One of the very first orders of business: reversing the unprecedented and astonishing tide of immigration lawlessness of the Biden presidency. A recent government survey found that over 15 percent of America’s current population is foreign-born. In our cover feature, Bradley Devlin examines the brass tacks of the plan to bolster deportation efforts and asks whether Trump and his congressional allies, so far from being the wild men portrayed in the mainstream press, have been radical enough in their goals. 

Securing American prosperity—“the Golden Age of America”—is another item high on the Trump 47 agenda. Jeremy Shane takes a deep dive on the administration’s efforts to reduce prescription drug prices and hints at some more effective approaches to the issue. Evie Solheim interviews a CEO working on the cutting edge of nuclear power development in the U.S. and the world. Jude Russo finds some clues about how the Trump development agenda may work in a surprising place: the Federal Communications Commission. Luke Nicastro uses a book about reviving the American defense-industrial base as a point of departure to discuss what a developmental policy that actually serves the American national interest would look like.

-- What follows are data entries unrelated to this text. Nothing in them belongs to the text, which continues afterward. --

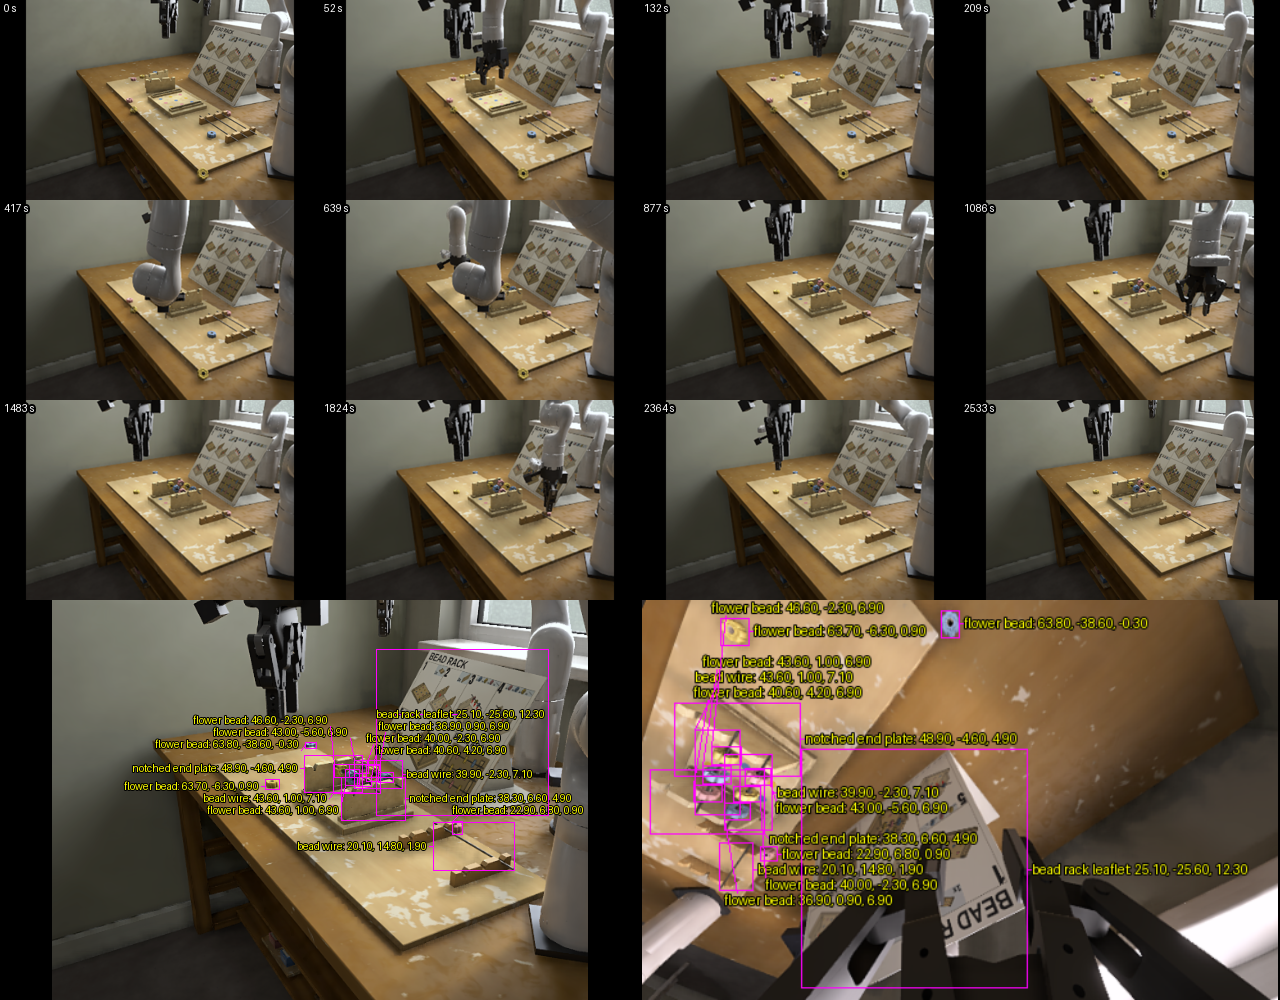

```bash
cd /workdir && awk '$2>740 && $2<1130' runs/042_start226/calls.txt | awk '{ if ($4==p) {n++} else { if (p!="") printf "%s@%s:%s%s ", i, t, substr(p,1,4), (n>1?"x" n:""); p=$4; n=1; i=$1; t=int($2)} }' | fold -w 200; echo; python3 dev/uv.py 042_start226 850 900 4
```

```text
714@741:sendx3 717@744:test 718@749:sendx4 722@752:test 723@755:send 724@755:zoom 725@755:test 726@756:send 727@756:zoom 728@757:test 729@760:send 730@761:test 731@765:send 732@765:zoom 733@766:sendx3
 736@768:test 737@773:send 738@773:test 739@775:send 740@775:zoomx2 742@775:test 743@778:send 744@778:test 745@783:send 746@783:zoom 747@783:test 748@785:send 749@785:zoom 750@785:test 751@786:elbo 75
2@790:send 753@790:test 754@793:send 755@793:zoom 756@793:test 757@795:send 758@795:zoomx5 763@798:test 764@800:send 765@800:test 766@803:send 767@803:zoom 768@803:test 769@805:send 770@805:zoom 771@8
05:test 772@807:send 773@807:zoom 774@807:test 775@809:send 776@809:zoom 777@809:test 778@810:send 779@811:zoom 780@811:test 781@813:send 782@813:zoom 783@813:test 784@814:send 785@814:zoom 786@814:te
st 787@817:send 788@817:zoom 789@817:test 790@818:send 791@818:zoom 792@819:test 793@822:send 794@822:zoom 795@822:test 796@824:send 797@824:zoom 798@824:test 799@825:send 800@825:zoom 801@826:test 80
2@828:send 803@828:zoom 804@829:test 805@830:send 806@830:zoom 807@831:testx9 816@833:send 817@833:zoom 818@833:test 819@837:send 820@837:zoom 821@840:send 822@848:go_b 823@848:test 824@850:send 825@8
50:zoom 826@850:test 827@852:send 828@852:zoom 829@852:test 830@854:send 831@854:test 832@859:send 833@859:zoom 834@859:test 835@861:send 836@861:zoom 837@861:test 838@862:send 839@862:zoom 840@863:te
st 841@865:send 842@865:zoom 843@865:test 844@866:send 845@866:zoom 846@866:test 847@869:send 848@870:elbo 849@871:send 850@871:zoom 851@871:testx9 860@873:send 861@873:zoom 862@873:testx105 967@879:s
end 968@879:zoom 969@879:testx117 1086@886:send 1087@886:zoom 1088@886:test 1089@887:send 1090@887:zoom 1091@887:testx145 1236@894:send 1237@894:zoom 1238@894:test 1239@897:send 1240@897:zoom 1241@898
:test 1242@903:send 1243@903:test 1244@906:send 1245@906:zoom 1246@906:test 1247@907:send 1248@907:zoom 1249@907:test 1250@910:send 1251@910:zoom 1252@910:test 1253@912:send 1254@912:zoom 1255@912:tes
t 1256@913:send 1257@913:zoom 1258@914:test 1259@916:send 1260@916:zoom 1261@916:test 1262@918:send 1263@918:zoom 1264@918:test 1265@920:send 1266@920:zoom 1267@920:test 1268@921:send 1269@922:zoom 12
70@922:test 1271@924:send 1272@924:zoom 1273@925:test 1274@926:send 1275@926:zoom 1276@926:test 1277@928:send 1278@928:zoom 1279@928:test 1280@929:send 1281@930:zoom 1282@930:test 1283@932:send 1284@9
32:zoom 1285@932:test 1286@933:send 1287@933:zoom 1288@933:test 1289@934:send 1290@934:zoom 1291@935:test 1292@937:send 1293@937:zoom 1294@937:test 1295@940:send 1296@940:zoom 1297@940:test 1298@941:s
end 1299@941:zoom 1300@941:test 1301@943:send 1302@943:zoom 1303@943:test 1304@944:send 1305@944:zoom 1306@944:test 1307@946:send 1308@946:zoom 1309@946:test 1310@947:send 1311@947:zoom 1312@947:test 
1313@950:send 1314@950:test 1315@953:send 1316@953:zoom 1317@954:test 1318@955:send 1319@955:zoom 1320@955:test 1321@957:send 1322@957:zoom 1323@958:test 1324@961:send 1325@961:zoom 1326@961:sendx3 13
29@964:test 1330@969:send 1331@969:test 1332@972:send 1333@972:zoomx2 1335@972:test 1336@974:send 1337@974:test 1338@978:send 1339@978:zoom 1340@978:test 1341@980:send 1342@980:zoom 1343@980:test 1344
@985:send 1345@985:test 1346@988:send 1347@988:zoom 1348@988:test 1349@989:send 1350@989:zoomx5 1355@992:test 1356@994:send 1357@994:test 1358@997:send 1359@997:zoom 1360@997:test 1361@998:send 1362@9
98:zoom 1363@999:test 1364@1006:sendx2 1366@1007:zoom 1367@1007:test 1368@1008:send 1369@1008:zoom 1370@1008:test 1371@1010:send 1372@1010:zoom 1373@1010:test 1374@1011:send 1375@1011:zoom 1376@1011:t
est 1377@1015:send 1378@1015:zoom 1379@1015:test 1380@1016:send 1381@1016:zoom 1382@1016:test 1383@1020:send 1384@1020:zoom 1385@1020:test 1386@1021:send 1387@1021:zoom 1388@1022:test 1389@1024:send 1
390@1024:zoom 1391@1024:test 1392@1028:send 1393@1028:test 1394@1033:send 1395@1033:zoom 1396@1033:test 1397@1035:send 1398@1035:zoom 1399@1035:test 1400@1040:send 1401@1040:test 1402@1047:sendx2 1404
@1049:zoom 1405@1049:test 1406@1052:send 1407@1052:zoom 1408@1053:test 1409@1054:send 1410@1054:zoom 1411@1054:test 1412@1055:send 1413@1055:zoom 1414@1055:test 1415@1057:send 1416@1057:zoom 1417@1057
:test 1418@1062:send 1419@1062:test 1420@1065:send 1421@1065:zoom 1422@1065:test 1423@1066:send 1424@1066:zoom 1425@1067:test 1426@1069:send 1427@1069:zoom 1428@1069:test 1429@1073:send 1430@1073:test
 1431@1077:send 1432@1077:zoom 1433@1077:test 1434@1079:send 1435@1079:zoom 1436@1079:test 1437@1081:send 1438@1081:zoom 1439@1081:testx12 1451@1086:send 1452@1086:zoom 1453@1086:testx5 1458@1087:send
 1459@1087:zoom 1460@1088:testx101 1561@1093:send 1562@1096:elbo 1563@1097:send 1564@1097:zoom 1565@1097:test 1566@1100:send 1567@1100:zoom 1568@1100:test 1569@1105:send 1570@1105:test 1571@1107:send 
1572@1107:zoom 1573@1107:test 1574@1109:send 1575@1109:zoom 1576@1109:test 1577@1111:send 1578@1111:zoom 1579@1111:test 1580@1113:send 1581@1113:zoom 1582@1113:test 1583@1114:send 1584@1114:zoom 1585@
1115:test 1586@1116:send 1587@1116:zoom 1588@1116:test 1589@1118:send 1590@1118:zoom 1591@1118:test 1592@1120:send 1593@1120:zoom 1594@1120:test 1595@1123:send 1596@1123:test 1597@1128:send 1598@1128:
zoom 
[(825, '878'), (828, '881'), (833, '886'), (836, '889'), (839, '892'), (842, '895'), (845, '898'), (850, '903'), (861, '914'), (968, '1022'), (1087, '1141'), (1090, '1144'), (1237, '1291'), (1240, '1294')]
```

Of course, action can be taken only in the context of place and time. Geography and history condition even the most ambitious plans. Spencer Neale and Sumantra Maitra bring portentous dispatches from abroad, the former from Singapore, the latter from Europe. Joseph Addington runs the magnifying glass over Chinese encroachments in Latin America and how American policy can best respond to them. In our Arts & Letters section, Daniel McCarthy reviews Sam Tanenhaus’s biography of the late William F. Buckley, whose influence still shapes American politics, while Andrew Day takes on the failures of modern British grand strategy. 

The United States has been afforded a brief opportunity to reorient itself toward a better future. Let’s hope we can take it.